Just in case you haven't already come across this Info Lit site...
http://www.libraries.psu.edu/instruction/infolit/andyou/infoyou.htm

It was mentioned in the best practices session at heartland yesterday.

Clever Special Collection Funding

This came across my feed reader. It would be a great way to support collecting the materials our student teachers need each spring.

Scholastic Book Fair

Get a head start on holiday shopping while supporting the Miami University Libraries! Come visit the Scholastic Book Fair between Thursday Nov. 15 and Monday Nov. 19 and shop for yourself, your family, the holidays, or any special occasion. There will be more than 30,000 books available for all ages, and your purchases help enhance the children's literature collection of the Miami University Libraries. The book fair, which features easy readers, picture books, best sellers and more, will be held at the Instructional Materials Center (IMC) on the ground floor of King Library at Miami University. In addition to the book sale, Clifford the Big Red Dog will pose for photos with customers, and there will also be an opportunity to donate books for children in need in our local community and through the Books for Africa program. Scholastic Books will match book donations, up to 150 books.For book fair hours and more information:http://bookfairs.scholastic.com/homepage/miamikinglibrary

~Sarah

Friday, November 2, 2007

Twine

I'm on the waiting list for this new tool. But I want it now!

"...Twine is a place to organize information you find or create on the Web—bookmarks, notes, videos, photos,contacts, tasks. (A Web browser plug-in makes it easy to save stuff to your Twine wherever you may find it on the Web). You can also share that information with a private group or publicly. Once you ingest in all the information you want to organize, Twine applies a semantic analysis to it that creates tags for each document or video or photo. The tags match up to concepts that Twine’s algorithms associate with each piece of content, regardless of whether that concept is specifically mentioned in the Web page or other content being tagged. For example, you might bookmark this post and Twine would create tags for all the people mentioned in it (Nova Spivack, Paul Allen, Peter Rip, and Ron Conway). It would also create tags for the organizations related to the post, such as Radar Networks and DARPA, but also Paul Allen’s venture firm Vulcan Capital—even if Vulcan was never mentioned in the post."

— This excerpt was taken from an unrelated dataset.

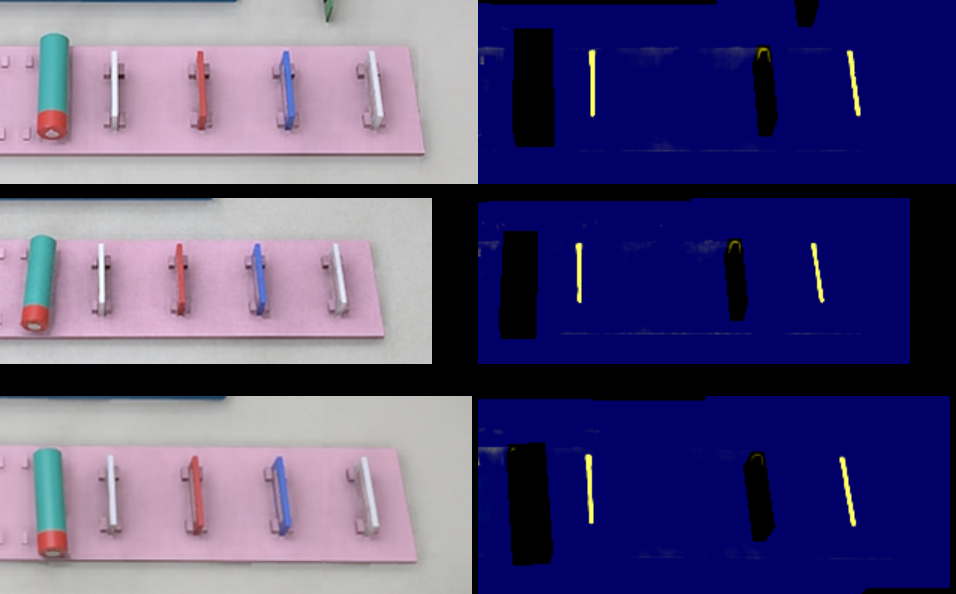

IT DOES THE TAGGING FOR YOU!!! I love this and I haven't even tried it yet. Want to know more? See the TechCrunch Post that talks about it. Or get on the waiting list your self at Twine. This might be a better information sharing tool for the librarians as a group than this blog...

Calming down now and going back to working on SFX...

~Sarah

Thursday, November 1, 2007

Vision of Students Today video

This YouTub video A Vision of Students Today came out of an intro anthropology class at Kansas State University. Pretty interesting.

Marcia

Personal Library

I'm not sure what to make of this resource. I'm talking about Questia, what appears a subscription-based online library which you can access via one of several personal subscription plans including the low annual price of $99.95 per year. It gets a big zero in the science resources column, but I'm not sure how the humanities journal titles stand up.

This is from the "about" section for librarians-

"Although the agreements licensing the content on Questia from publishers prohibits us from selling directly to libraries, Questia is a great resource for librarians who routinely assist undergraduate students in their research efforts to recommend to their students."

This is from the "about" section for publishers-

"When students borrow a library book or photocopy pages directly from texts, you lose an opportunity for revenue. The Questia business model captures that opportunity. Students and other users are able to search the Questia collection at no charge, but they cannot access a single page without paying a subscription fee. Publishers receive revenue from these subscription fees each time a student views a page of one of your works."

A community college librarian on the ERIL-L asked if anyone had any experience with providing individual Questia accounts to students... Isn't that what EZ Proxy is for?